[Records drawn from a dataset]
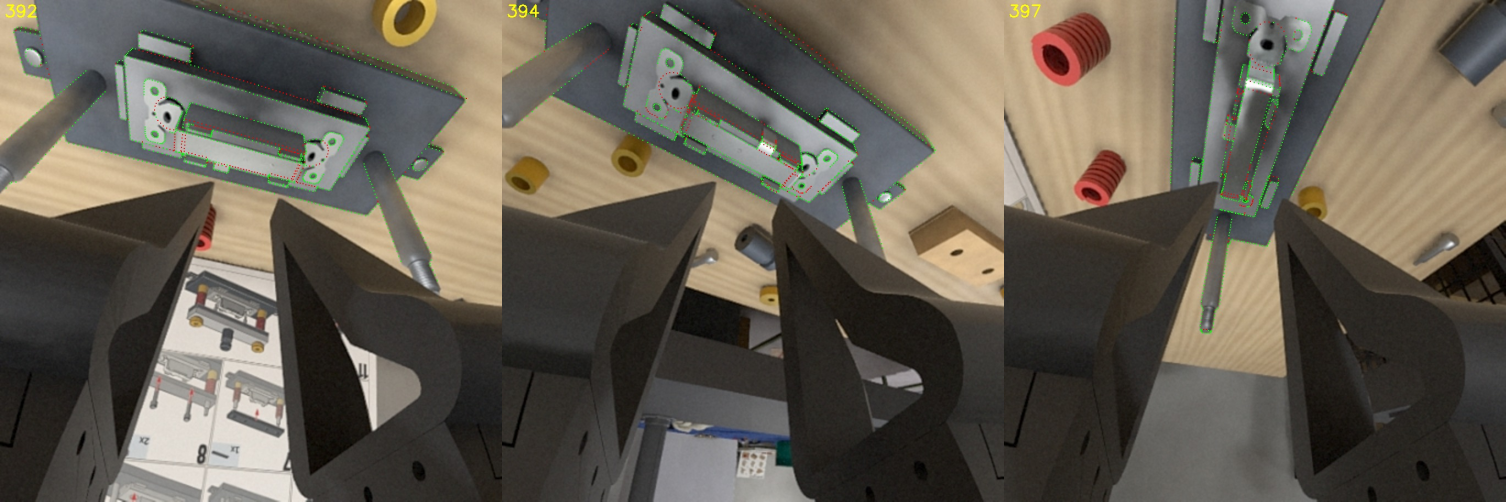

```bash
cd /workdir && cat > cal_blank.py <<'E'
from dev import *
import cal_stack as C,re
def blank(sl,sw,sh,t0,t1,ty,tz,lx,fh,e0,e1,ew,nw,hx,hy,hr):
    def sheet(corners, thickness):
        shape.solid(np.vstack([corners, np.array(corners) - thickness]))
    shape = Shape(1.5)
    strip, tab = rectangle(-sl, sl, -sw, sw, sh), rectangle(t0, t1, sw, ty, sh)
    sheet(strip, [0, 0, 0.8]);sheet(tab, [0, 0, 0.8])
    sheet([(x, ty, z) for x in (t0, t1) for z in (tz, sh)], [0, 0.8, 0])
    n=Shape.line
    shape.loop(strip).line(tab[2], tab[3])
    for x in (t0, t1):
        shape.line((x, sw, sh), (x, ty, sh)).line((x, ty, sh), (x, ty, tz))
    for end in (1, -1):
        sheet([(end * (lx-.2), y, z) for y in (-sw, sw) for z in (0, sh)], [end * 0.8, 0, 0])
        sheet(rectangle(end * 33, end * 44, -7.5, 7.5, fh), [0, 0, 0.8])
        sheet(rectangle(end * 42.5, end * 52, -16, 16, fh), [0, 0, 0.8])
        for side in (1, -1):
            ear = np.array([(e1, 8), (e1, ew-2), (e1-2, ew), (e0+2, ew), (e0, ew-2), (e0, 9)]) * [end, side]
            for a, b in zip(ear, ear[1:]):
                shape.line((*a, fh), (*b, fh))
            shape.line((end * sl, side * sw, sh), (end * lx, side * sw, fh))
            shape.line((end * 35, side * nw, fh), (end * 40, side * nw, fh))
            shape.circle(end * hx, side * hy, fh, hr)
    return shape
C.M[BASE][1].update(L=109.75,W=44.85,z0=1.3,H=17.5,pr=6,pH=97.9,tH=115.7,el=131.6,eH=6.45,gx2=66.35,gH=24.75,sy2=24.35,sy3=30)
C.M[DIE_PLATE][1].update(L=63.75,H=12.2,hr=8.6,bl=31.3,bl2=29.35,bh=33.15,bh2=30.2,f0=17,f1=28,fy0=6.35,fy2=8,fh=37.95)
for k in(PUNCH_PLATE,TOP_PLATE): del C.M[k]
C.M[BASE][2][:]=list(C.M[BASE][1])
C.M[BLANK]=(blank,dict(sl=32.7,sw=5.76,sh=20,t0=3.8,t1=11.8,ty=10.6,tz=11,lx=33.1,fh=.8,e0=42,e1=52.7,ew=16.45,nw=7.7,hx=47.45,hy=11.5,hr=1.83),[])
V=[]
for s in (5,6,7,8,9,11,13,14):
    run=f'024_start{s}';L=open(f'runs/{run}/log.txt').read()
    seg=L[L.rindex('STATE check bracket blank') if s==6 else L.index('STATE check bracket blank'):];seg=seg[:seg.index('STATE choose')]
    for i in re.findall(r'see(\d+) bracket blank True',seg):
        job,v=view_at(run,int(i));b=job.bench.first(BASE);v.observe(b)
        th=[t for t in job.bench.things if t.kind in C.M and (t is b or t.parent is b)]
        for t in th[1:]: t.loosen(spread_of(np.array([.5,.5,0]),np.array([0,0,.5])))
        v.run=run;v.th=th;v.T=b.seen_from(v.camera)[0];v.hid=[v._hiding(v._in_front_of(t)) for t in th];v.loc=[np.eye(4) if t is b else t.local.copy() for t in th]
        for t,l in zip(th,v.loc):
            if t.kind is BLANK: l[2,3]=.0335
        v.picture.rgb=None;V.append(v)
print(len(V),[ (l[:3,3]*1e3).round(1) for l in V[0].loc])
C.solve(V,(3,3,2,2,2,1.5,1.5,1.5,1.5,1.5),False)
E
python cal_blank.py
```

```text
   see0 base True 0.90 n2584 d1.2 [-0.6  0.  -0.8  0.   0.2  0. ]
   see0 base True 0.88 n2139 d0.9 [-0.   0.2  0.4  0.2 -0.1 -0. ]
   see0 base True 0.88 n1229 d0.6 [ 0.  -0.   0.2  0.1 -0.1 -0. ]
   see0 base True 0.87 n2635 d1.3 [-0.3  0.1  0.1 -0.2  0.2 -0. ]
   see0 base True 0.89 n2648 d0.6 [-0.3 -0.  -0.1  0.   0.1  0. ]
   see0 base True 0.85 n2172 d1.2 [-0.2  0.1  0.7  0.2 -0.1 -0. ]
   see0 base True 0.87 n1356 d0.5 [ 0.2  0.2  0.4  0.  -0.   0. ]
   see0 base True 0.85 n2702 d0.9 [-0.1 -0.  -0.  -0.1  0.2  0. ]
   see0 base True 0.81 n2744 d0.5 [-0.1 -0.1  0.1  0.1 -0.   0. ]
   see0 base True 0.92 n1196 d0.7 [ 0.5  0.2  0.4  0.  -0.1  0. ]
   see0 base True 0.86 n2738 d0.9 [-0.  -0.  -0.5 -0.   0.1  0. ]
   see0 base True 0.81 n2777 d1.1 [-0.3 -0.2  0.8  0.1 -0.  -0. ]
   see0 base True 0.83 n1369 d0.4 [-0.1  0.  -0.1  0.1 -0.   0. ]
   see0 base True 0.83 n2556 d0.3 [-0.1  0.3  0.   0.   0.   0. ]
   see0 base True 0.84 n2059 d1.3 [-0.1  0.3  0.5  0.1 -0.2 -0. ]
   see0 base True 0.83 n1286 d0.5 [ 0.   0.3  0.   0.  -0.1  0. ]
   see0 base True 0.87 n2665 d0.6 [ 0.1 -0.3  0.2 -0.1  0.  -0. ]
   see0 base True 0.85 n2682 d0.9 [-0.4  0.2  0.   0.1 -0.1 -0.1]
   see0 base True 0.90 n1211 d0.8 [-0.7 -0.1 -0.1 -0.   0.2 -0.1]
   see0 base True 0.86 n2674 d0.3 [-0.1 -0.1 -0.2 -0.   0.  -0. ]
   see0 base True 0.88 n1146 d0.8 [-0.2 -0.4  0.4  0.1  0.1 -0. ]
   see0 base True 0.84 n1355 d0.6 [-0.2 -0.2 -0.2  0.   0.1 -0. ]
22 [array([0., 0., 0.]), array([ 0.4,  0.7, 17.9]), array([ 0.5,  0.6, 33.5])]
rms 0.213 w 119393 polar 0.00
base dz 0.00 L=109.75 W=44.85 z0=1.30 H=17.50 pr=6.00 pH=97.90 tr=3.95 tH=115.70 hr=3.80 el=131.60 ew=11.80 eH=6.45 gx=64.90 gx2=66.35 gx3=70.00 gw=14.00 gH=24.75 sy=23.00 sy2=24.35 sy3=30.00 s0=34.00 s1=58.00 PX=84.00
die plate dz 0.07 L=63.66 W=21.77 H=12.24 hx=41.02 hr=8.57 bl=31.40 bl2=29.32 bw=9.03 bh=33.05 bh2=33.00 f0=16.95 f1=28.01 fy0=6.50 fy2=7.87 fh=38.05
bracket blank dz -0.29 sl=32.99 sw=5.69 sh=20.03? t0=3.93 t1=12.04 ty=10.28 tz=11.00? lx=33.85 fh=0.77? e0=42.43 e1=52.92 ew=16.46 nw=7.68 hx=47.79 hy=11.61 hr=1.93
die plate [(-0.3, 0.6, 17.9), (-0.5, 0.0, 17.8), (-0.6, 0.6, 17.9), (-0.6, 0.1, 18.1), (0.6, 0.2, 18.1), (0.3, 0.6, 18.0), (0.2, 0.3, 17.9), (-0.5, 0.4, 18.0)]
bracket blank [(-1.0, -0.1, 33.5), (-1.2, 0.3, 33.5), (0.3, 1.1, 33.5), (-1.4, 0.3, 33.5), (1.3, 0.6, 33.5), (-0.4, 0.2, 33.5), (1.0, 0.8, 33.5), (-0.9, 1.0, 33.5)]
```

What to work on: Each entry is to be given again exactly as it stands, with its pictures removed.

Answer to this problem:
```bash
cd /workdir && cat > cal_blank.py <<'E'
from dev import *
import cal_stack as C,re
def blank(sl,sw,sh,t0,t1,ty,tz,lx,fh,e0,e1,ew,nw,hx,hy,hr):
    def sheet(corners, thickness):
        shape.solid(np.vstack([corners, np.array(corners) - thickness]))
    shape = Shape(1.5)
    strip, tab = rectangle(-sl, sl, -sw, sw, sh), rectangle(t0, t1, sw, ty, sh)
    sheet(strip, [0, 0, 0.8]);sheet(tab, [0, 0, 0.8])
    sheet([(x, ty, z) for x in (t0, t1) for z in (tz, sh)], [0, 0.8, 0])
    n=Shape.line
    shape.loop(strip).line(tab[2], tab[3])
    for x in (t0, t1):
        shape.line((x, sw, sh), (x, ty, sh)).line((x, ty, sh), (x, ty, tz))
    for end in (1, -1):
        sheet([(end * (lx-.2), y, z) for y in (-sw, sw) for z in (0, sh)], [end * 0.8, 0, 0])
        sheet(rectangle(end * 33, end * 44, -7.5, 7.5, fh), [0, 0, 0.8])
        sheet(rectangle(end * 42.5, end * 52, -16, 16, fh), [0, 0, 0.8])
        for side in (1, -1):
            ear = np.array([(e1, 8), (e1, ew-2), (e1-2, ew), (e0+2, ew), (e0, ew-2), (e0, 9)]) * [end, side]
            for a, b in zip(ear, ear[1:]):
                shape.line((*a, fh), (*b, fh))
            shape.line((end * sl, side * sw, sh), (end * lx, side * sw, fh))
            shape.line((end * 35, side * nw, fh), (end * 40, side * nw, fh))
            shape.circle(end * hx, side * hy, fh, hr)
    return shape
C.M[BASE][1].update(L=109.75,W=44.85,z0=1.3,H=17.5,pr=6,pH=97.9,tH=115.7,el=131.6,eH=6.45,gx2=66.35,gH=24.75,sy2=24.35,sy3=30)
C.M[DIE_PLATE][1].update(L=63.75,H=12.2,hr=8.6,bl=31.3,bl2=29.35,bh=33.15,bh2=30.2,f0=17,f1=28,fy0=6.35,fy2=8,fh=37.95)
for k in(PUNCH_PLATE,TOP_PLATE): del C.M[k]
C.M[BASE][2][:]=list(C.M[BASE][1])
C.M[BLANK]=(blank,dict(sl=32.7,sw=5.76,sh=20,t0=3.8,t1=11.8,ty=10.6,tz=11,lx=33.1,fh=.8,e0=42,e1=52.7,ew=16.45,nw=7.7,hx=47.45,hy=11.5,hr=1.83),[])
V=[]
for s in (5,6,7,8,9,11,13,14):
    run=f'024_start{s}';L=open(f'runs/{run}/log.txt').read()
    seg=L[L.rindex('STATE check bracket blank') if s==6 else L.index('STATE check bracket blank'):];seg=seg[:seg.index('STATE choose')]
    for i in re.findall(r'see(\d+) bracket blank True',seg):
        job,v=view_at(run,int(i));b=job.bench.first(BASE);v.observe(b)
        th=[t for t in job.bench.things if t.kind in C.M and (t is b or t.parent is b)]
        for t in th[1:]: t.loosen(spread_of(np.array([.5,.5,0]),np.array([0,0,.5])))
        v.run=run;v.th=th;v.T=b.seen_from(v.camera)[0];v.hid=[v._hiding(v._in_front_of(t)) for t in th];v.loc=[np.eye(4) if t is b else t.local.copy() for t in th]
        for t,l in zip(th,v.loc):
            if t.kind is BLANK: l[2,3]=.0335
        v.picture.rgb=None;V.append(v)
print(len(V),[ (l[:3,3]*1e3).round(1) for l in V[0].loc])
C.solve(V,(3,3,2,2,2,1.5,1.5,1.5,1.5,1.5),False)
E
python cal_blank.py
```

```text
   see0 base True 0.90 n2584 d1.2 [-0.6  0.  -0.8  0.   0.2  0. ]
   see0 base True 0.88 n2139 d0.9 [-0.   0.2  0.4  0.2 -0.1 -0. ]
   see0 base True 0.88 n1229 d0.6 [ 0.  -0.   0.2  0.1 -0.1 -0. ]
   see0 base True 0.87 n2635 d1.3 [-0.3  0.1  0.1 -0.2  0.2 -0. ]
   see0 base True 0.89 n2648 d0.6 [-0.3 -0.  -0.1  0.   0.1  0. ]
   see0 base True 0.85 n2172 d1.2 [-0.2  0.1  0.7  0.2 -0.1 -0. ]
   see0 base True 0.87 n1356 d0.5 [ 0.2  0.2  0.4  0.  -0.   0. ]
   see0 base True 0.85 n2702 d0.9 [-0.1 -0.  -0.  -0.1  0.2  0. ]
   see0 base True 0.81 n2744 d0.5 [-0.1 -0.1  0.1  0.1 -0.   0. ]
   see0 base True 0.92 n1196 d0.7 [ 0.5  0.2  0.4  0.  -0.1  0. ]
   see0 base True 0.86 n2738 d0.9 [-0.  -0.  -0.5 -0.   0.1  0. ]
   see0 base True 0.81 n2777 d1.1 [-0.3 -0.2  0.8  0.1 -0.  -0. ]
   see0 base True 0.83 n1369 d0.4 [-0.1  0.  -0.1  0.1 -0.   0. ]
   see0 base True 0.83 n2556 d0.3 [-0.1  0.3  0.   0.   0.   0. ]
   see0 base True 0.84 n2059 d1.3 [-0.1  0.3  0.5  0.1 -0.2 -0. ]
   see0 base True 0.83 n1286 d0.5 [ 0.   0.3  0.   0.  -0.1  0. ]
   see0 base True 0.87 n2665 d0.6 [ 0.1 -0.3  0.2 -0.1  0.  -0. ]
   see0 base True 0.85 n2682 d0.9 [-0.4  0.2  0.   0.1 -0.1 -0.1]
   see0 base True 0.90 n1211 d0.8 [-0.7 -0.1 -0.1 -0.   0.2 -0.1]
   see0 base True 0.86 n2674 d0.3 [-0.1 -0.1 -0.2 -0.   0.  -0. ]
   see0 base True 0.88 n1146 d0.8 [-0.2 -0.4  0.4  0.1  0.1 -0. ]
   see0 base True 0.84 n1355 d0.6 [-0.2 -0.2 -0.2  0.   0.1 -0. ]
22 [array([0., 0., 0.]), array([ 0.4,  0.7, 17.9]), array([ 0.5,  0.6, 33.5])]
rms 0.213 w 119393 polar 0.00
base dz 0.00 L=109.75 W=44.85 z0=1.30 H=17.50 pr=6.00 pH=97.90 tr=3.95 tH=115.70 hr=3.80 el=131.60 ew=11.80 eH=6.45 gx=64.90 gx2=66.35 gx3=70.00 gw=14.00 gH=24.75 sy=23.00 sy2=24.35 sy3=30.00 s0=34.00 s1=58.00 PX=84.00
die plate dz 0.07 L=63.66 W=21.77 H=12.24 hx=41.02 hr=8.57 bl=31.40 bl2=29.32 bw=9.03 bh=33.05 bh2=33.00 f0=16.95 f1=28.01 fy0=6.50 fy2=7.87 fh=38.05
bracket blank dz -0.29 sl=32.99 sw=5.69 sh=20.03? t0=3.93 t1=12.04 ty=10.28 tz=11.00? lx=33.85 fh=0.77? e0=42.43 e1=52.92 ew=16.46 nw=7.68 hx=47.79 hy=11.61 hr=1.93
die plate [(-0.3, 0.6, 17.9), (-0.5, 0.0, 17.8), (-0.6, 0.6, 17.9), (-0.6, 0.1, 18.1), (0.6, 0.2, 18.1), (0.3, 0.6, 18.0), (0.2, 0.3, 17.9), (-0.5, 0.4, 18.0)]
bracket blank [(-1.0, -0.1, 33.5), (-1.2, 0.3, 33.5), (0.3, 1.1, 33.5), (-1.4, 0.3, 33.5), (1.3, 0.6, 33.5), (-0.4, 0.2, 33.5), (1.0, 0.8, 33.5), (-0.9, 1.0, 33.5)]
```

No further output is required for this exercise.